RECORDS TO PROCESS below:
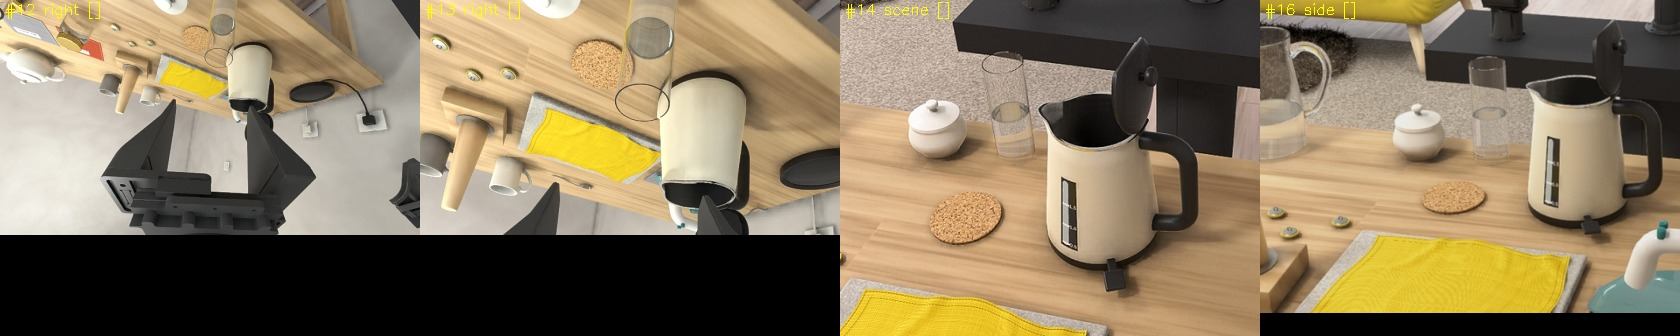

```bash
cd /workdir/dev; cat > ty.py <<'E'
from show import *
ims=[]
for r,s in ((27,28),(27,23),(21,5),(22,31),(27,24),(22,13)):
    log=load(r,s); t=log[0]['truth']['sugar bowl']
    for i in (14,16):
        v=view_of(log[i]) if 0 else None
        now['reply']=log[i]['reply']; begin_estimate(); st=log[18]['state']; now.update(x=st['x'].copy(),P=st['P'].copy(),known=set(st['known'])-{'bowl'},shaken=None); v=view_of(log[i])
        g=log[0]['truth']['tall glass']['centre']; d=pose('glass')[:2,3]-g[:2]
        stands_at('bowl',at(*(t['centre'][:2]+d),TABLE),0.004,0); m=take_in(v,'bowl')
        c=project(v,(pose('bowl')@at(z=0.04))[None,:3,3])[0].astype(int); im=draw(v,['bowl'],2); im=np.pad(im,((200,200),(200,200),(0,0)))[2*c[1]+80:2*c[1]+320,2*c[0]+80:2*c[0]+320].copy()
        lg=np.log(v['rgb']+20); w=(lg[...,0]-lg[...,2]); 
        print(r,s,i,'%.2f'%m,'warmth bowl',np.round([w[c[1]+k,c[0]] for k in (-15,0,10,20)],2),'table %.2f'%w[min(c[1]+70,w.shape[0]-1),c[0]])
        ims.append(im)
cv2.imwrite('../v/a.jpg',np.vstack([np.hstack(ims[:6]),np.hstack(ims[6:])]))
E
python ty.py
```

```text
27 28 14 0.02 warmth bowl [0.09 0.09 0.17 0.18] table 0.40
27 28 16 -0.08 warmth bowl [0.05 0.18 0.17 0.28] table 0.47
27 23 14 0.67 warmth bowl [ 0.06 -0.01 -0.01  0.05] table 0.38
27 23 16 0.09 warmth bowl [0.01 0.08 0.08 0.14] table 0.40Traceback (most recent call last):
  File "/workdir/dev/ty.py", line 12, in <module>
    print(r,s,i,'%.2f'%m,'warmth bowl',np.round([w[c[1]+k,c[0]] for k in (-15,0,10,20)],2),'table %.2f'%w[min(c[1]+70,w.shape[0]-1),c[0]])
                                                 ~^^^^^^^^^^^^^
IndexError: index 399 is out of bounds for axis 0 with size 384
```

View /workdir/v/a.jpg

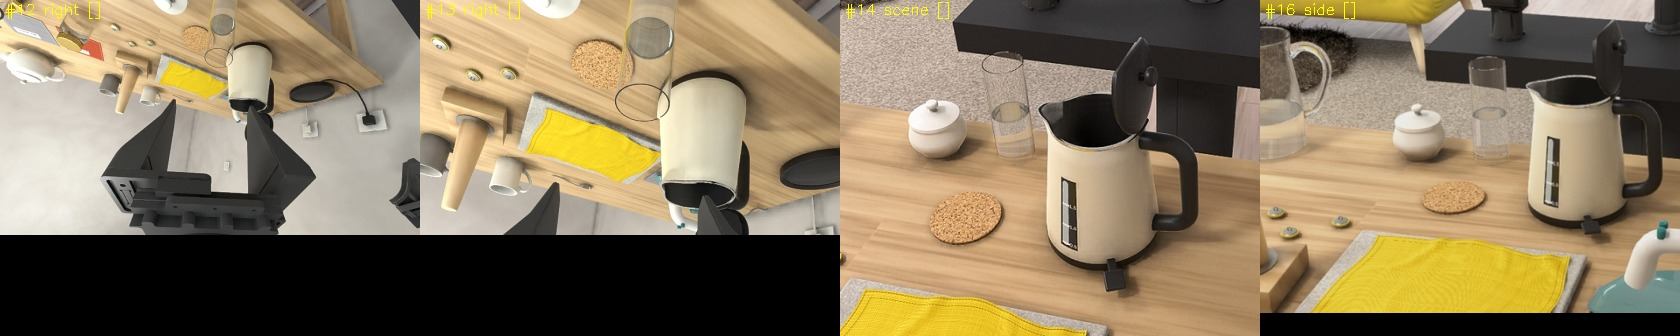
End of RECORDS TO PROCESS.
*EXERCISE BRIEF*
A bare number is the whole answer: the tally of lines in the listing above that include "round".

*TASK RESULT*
2